NIS2 is the European Union’s updated cybersecurity directive, adopted in 2022. It replaces the original NIS Directive (2016) and significantly strengthens cybersecurity rules across the EU. EU Member States must transpose NIS2 into national law by October 17, 2024.
Improve cybersecurity resilience
Harmonize security standards across EU Member States
Increase reporting obligations
Expand the number of sectors and companies required to comply
Risk Management: Implement comprehensive policies for identifying, assessing, and mitigating cyber risks.
Incident Response: Develop strong detection, response, and recovery plans, with mandatory reporting of significant incidents to authorities and customers.

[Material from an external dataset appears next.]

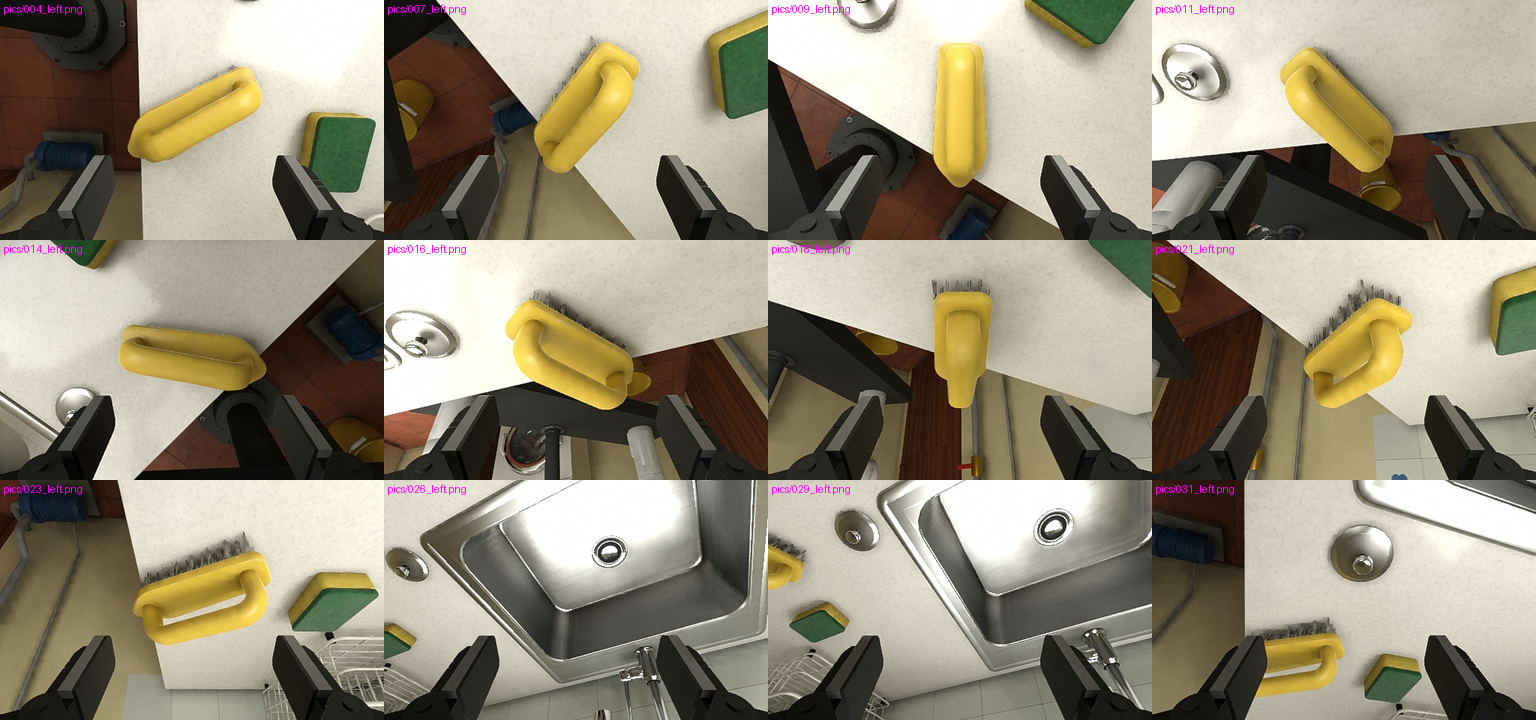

Supply Chain Security: Ensure third-party providers meet strict security standards.
Business Continuity: Plan for operational resilience and data backup.
Security of Network and Information Systems: Implement strong measures like MFA, network segmentation, zero-trust principles, encryption, patch management, vulnerability management, monitoring and detection capabilities.
Security Awareness: Provide training for staff on cyber hygiene.
Governance: Management bodies (executives) must approve policies, oversee implementation, ensure effectiveness, and can be personally held liable for non-compliance.
Reporting Obligations: Strict rules for reporting cybersecurity incidents:
Initial notification within 24 hours
Incident report within 72 hours
Final report within 1 month
NIS2 applies to more sectors and more organizations than NIS1. Two categories of regulated entities:
Essential Entities (EE): Critical sectors such as: Energy, Transport, Health, Drinking water, Wastewater, Financial market infrastructures, Digital infrastructure, Public administration.
Important Entities (IE): Other key sectors such as Postal and courier services, Waste management, Chemicals, Food production, Manufacturing of critical products, Digital providers (cloud, data centers, DNS services).
NIS2 introduces much tougher penalties:
Essential Entities: up to €10 million or 2% of global turnover.
Important Entities: up to €7 million or 1.4% of global turnover.